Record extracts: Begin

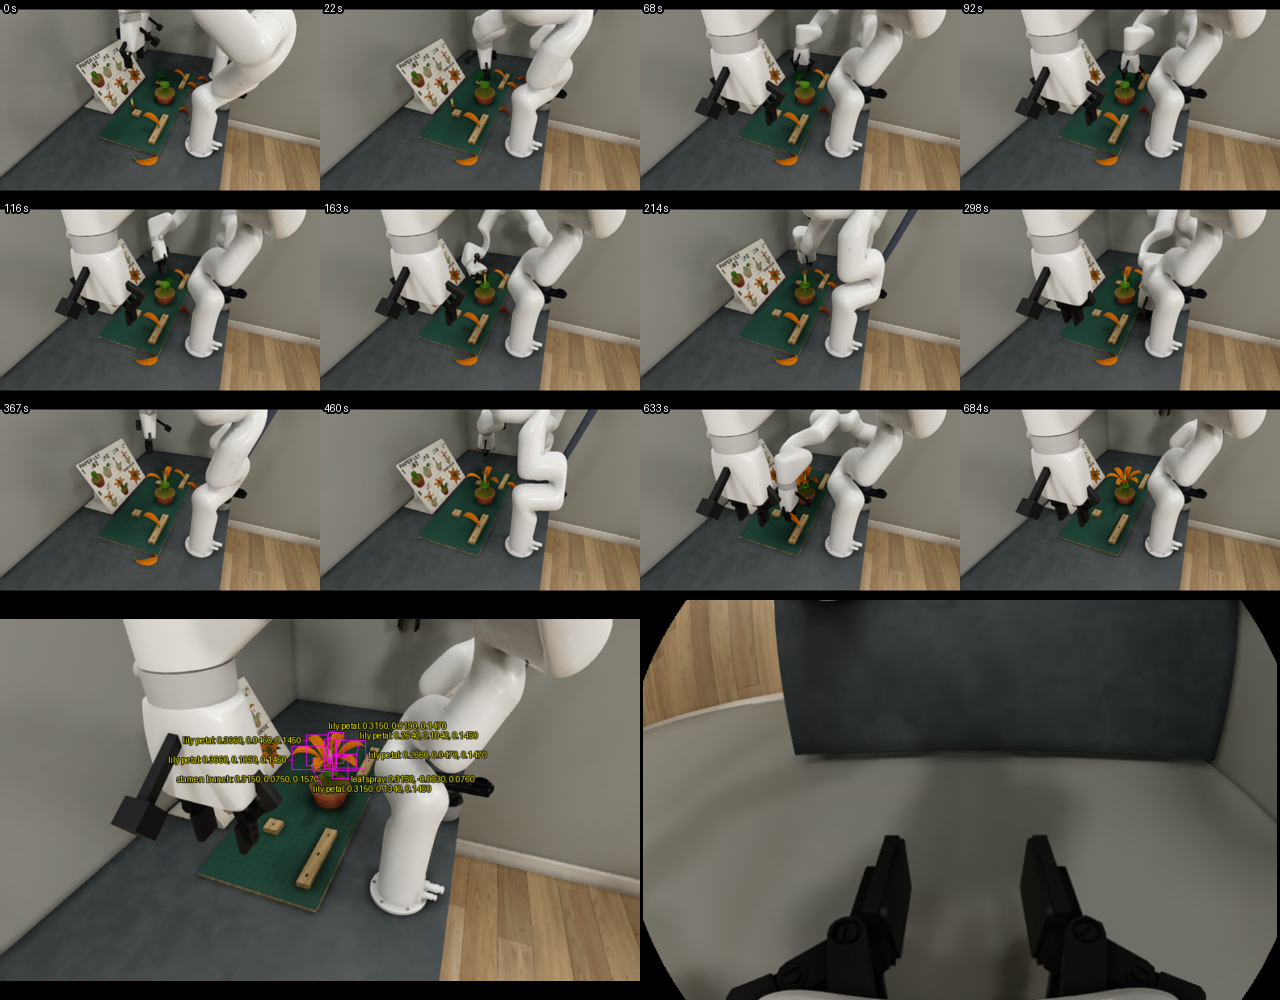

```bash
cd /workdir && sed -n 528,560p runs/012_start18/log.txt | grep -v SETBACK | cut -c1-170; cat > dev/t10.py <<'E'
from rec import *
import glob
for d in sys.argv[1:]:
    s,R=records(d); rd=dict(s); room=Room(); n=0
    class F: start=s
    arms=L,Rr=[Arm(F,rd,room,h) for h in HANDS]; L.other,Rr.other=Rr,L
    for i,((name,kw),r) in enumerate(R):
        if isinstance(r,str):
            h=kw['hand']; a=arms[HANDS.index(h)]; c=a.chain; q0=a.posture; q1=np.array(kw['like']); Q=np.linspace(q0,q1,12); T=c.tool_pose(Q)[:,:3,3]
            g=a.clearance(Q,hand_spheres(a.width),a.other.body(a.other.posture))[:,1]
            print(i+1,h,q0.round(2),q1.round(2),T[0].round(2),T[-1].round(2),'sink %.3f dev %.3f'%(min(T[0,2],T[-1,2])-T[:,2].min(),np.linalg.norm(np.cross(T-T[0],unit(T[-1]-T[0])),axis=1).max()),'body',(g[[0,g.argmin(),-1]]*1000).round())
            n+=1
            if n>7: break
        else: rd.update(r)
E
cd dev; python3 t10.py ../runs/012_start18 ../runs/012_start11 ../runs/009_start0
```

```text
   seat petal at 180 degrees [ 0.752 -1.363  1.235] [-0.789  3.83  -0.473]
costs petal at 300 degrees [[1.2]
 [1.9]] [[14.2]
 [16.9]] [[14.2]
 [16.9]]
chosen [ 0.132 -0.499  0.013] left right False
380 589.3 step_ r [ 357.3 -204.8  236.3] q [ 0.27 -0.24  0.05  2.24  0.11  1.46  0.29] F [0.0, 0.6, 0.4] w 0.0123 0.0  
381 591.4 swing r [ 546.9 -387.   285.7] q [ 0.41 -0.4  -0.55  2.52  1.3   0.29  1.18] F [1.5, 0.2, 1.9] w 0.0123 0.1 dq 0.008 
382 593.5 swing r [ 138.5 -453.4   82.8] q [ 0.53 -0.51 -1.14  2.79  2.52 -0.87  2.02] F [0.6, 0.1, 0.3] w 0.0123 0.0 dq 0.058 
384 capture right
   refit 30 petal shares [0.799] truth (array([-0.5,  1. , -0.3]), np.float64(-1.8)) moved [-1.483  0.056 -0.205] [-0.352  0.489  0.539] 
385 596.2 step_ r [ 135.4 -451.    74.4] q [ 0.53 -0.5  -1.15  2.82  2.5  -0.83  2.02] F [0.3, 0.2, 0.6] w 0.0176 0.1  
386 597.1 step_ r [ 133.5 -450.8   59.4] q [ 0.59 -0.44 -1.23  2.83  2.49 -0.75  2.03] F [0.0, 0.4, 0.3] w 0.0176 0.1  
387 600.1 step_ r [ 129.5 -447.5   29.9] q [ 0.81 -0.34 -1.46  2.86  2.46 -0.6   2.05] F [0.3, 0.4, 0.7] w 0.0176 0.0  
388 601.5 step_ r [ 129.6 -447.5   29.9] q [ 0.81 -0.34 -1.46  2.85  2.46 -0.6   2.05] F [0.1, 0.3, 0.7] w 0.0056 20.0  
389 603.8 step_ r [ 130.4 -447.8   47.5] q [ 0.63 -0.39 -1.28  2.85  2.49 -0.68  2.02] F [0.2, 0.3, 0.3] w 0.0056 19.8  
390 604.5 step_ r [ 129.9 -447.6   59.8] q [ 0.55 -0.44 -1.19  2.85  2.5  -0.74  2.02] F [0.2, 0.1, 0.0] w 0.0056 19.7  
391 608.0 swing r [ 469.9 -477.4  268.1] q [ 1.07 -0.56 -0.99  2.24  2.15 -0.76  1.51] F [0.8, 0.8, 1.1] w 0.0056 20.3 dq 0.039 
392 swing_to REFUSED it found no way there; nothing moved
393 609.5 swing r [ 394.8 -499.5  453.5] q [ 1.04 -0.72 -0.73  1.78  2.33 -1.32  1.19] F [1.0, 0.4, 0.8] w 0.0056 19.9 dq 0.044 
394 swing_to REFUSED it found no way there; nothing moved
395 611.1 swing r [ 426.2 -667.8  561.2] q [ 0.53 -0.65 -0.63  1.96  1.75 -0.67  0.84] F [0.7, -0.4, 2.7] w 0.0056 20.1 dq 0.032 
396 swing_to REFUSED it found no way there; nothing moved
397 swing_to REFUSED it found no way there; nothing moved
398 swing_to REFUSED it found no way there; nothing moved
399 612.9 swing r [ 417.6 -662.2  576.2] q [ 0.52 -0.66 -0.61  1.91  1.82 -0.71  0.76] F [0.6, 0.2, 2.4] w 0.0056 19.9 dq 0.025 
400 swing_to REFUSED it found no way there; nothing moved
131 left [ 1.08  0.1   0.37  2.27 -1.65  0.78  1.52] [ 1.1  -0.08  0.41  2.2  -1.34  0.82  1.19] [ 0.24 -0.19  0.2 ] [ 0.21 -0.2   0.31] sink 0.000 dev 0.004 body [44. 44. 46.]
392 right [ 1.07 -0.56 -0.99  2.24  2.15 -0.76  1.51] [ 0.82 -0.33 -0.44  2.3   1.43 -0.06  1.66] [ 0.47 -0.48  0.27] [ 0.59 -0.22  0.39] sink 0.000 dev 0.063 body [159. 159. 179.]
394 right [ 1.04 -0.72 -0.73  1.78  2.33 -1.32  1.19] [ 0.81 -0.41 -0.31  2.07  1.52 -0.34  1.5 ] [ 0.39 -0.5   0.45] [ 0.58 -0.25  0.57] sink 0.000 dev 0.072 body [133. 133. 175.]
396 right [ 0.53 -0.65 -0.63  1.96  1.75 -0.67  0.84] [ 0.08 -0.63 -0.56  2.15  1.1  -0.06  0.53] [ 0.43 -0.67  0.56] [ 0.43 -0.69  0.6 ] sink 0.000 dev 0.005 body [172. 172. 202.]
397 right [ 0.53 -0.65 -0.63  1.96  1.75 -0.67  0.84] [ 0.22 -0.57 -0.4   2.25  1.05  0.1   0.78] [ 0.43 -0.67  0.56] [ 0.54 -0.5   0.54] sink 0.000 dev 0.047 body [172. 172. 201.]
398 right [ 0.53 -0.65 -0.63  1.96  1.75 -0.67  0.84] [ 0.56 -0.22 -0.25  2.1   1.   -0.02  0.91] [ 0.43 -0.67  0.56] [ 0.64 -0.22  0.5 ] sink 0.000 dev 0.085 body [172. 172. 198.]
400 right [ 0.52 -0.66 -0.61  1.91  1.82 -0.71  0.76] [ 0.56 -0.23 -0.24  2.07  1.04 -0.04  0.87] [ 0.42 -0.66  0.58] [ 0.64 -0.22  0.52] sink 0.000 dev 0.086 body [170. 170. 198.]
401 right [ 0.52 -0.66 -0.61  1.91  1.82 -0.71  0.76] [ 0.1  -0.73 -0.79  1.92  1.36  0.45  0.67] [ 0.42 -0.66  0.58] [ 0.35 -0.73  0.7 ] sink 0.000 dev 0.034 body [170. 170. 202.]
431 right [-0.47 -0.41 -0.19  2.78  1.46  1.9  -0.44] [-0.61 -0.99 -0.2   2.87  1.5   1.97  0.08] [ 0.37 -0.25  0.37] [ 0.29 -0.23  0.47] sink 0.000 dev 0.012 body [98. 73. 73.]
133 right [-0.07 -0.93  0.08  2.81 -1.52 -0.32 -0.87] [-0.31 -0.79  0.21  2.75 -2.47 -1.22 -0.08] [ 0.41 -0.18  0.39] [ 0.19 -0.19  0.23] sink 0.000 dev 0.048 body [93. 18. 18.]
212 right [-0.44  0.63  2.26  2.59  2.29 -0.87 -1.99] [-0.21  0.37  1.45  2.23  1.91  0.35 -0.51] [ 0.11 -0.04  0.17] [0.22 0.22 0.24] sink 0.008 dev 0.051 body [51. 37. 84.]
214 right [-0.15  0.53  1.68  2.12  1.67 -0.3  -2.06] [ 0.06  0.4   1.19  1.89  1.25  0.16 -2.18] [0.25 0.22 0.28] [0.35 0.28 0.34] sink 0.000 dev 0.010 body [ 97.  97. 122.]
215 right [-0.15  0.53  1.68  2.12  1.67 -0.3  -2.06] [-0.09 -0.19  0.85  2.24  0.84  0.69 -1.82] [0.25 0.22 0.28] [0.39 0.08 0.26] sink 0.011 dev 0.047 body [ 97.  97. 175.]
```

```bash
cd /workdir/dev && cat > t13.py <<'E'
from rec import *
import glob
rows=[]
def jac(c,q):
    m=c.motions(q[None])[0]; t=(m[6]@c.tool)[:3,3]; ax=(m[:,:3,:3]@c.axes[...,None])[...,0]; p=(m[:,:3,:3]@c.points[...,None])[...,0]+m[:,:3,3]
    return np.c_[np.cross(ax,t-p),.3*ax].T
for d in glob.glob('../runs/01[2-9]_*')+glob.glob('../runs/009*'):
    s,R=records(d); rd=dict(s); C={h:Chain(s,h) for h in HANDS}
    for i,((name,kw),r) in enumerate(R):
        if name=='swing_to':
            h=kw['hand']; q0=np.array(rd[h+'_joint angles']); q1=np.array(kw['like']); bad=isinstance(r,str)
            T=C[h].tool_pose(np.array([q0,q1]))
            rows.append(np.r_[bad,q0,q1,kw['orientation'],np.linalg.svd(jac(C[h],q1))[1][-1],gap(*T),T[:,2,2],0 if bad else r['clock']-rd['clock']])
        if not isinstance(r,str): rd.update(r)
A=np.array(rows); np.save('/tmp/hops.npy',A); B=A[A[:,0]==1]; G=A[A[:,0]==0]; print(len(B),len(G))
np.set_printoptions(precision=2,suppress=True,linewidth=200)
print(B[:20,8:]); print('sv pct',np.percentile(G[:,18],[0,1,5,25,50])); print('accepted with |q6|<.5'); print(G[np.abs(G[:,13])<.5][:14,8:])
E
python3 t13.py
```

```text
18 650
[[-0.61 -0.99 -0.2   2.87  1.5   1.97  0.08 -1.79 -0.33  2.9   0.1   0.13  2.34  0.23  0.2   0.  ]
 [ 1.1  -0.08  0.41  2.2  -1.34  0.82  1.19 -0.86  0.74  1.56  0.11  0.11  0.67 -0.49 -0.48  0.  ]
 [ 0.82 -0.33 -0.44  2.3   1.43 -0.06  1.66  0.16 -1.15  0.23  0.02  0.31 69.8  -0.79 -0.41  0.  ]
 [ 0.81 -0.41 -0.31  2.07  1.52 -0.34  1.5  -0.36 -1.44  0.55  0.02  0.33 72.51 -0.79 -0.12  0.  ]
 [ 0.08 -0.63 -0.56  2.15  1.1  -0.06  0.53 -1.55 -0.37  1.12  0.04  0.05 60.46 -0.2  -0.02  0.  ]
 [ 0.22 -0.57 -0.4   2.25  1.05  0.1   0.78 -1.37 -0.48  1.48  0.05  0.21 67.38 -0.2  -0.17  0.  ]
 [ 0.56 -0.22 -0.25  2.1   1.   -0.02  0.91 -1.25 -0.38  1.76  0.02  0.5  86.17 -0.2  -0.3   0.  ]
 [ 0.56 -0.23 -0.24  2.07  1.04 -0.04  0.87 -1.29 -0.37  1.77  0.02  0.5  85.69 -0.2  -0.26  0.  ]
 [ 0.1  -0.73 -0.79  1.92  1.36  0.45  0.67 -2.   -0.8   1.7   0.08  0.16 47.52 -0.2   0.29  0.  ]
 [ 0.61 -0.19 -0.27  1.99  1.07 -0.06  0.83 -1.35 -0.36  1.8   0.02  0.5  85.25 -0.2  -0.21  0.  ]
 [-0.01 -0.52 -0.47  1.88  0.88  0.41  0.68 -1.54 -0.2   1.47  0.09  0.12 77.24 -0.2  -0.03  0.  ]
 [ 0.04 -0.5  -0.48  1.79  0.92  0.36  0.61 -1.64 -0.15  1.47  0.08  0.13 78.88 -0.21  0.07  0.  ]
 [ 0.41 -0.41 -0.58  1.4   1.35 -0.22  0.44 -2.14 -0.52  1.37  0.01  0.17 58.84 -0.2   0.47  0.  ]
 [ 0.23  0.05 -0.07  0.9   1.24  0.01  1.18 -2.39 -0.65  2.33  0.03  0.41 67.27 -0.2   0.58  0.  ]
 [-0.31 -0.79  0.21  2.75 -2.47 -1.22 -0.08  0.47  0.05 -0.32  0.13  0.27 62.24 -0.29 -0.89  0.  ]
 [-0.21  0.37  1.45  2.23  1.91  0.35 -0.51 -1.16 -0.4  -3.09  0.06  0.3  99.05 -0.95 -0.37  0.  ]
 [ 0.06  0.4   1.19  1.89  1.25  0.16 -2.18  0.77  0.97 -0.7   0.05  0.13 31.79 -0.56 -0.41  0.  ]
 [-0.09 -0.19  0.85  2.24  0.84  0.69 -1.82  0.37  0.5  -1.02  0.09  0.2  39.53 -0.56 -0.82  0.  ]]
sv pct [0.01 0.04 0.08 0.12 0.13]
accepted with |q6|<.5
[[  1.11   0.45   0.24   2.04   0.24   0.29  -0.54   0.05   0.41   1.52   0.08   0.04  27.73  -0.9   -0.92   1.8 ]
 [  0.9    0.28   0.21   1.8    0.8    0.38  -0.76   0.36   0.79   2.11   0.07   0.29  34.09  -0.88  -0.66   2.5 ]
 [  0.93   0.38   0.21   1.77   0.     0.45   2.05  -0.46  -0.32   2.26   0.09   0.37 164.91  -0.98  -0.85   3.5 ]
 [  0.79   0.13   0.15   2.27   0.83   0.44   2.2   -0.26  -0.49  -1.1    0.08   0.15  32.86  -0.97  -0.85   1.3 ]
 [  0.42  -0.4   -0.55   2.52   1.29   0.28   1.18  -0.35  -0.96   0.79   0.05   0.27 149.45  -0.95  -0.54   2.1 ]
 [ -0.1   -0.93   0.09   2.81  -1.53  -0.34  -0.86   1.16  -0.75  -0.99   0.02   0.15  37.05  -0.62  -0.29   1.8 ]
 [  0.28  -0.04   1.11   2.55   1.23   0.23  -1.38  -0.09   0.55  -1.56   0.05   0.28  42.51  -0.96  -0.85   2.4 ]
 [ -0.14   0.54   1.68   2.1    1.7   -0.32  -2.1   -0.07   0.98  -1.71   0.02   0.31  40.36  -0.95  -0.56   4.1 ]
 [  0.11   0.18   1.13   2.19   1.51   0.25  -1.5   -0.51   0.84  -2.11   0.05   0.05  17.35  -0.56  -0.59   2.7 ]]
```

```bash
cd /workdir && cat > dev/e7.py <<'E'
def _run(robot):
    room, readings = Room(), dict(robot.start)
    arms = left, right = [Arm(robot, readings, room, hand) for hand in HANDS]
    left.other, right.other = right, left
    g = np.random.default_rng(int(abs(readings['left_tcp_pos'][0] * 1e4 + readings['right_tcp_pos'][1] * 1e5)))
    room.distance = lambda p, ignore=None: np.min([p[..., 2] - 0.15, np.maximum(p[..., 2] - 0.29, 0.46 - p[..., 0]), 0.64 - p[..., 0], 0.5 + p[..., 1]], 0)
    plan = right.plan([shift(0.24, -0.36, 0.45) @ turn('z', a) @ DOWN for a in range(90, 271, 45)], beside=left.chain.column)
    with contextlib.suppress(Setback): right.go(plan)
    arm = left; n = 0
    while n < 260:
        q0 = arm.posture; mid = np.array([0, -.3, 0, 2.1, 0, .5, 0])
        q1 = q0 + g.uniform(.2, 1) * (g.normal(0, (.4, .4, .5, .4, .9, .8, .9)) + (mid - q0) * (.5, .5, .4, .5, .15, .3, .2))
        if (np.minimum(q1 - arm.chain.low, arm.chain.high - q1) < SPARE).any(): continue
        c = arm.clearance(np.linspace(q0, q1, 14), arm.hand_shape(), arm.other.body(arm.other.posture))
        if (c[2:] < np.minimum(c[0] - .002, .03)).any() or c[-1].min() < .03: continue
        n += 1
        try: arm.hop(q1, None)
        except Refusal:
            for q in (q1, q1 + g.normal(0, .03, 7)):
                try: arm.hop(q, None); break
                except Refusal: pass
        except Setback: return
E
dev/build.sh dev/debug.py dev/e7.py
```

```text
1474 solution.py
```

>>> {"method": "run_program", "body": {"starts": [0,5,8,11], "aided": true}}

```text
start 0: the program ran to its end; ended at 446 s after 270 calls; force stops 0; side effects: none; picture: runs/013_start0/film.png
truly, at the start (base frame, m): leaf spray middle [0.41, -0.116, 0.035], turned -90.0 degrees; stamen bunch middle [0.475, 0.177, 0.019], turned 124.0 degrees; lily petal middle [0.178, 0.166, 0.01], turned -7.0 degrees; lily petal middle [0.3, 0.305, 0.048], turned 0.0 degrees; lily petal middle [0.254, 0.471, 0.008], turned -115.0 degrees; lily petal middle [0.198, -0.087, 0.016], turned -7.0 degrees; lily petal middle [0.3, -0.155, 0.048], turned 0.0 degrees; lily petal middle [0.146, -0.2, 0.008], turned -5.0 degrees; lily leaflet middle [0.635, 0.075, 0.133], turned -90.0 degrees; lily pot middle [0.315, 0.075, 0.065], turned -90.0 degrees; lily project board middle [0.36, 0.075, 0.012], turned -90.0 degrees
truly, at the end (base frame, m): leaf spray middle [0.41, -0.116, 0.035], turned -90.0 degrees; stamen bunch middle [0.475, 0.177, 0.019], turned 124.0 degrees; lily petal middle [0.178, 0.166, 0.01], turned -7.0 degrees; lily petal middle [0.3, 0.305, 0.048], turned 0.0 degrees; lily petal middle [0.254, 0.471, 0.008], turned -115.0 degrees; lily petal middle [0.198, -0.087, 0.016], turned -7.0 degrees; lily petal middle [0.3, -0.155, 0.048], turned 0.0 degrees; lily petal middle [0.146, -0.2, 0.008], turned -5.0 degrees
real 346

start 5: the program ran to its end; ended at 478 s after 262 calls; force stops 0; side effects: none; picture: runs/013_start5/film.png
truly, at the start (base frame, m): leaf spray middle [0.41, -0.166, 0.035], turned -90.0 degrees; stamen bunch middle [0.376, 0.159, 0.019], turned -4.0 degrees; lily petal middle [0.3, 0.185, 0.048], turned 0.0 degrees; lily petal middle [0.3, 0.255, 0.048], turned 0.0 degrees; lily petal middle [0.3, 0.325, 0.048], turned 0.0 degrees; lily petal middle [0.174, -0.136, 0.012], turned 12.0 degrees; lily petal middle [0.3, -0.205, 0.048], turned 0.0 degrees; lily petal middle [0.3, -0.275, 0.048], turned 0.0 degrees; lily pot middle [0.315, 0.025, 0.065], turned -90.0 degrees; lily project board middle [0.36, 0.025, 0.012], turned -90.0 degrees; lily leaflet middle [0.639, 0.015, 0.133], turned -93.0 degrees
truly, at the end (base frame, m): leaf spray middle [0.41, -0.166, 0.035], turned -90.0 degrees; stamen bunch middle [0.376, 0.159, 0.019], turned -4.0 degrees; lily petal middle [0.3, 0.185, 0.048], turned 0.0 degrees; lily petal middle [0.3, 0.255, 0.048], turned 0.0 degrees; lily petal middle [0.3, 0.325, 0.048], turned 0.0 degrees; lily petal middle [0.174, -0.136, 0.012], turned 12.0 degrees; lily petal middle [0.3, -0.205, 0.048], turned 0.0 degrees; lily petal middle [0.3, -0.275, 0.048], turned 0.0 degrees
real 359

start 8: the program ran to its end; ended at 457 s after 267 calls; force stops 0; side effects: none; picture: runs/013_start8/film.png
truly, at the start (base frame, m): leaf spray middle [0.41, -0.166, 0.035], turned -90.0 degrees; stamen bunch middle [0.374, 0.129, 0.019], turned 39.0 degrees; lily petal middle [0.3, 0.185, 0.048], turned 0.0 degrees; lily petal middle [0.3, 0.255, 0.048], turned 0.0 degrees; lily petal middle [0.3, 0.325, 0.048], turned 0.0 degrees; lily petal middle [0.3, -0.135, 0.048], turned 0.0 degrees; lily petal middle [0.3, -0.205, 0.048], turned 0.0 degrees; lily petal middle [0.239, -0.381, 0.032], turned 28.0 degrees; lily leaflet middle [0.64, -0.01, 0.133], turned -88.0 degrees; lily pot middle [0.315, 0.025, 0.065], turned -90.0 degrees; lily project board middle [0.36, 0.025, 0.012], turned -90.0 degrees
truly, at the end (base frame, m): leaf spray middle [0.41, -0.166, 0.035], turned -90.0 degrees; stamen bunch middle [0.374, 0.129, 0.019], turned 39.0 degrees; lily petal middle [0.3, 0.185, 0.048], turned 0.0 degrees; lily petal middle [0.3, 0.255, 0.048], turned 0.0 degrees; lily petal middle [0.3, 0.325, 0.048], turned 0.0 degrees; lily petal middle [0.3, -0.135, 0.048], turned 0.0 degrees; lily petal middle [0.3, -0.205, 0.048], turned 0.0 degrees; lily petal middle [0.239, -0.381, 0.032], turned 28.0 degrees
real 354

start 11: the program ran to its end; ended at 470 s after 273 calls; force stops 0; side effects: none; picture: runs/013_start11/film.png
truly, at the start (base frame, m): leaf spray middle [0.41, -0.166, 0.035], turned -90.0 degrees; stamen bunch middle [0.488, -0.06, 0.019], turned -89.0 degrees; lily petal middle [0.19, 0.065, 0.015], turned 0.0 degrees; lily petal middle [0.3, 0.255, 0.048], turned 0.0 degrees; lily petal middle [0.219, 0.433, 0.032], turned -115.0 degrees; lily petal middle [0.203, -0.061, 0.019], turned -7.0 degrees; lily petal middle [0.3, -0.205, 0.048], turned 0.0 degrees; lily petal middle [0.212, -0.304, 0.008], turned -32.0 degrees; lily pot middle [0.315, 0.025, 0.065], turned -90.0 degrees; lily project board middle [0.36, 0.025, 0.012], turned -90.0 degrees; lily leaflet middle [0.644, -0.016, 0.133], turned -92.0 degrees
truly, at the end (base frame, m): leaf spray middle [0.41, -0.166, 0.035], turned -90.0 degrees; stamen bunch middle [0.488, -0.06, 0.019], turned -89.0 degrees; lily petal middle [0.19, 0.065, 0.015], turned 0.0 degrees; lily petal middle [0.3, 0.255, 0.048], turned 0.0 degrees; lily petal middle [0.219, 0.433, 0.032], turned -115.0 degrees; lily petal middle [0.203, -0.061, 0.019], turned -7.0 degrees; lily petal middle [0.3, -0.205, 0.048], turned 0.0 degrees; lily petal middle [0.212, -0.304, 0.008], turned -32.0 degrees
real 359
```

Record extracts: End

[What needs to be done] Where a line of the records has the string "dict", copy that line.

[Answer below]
    s,R=records(d); rd=dict(s); room=Room(); n=0
    s,R=records(d); rd=dict(s); C={h:Chain(s,h) for h in HANDS}
    room, readings = Room(), dict(robot.start)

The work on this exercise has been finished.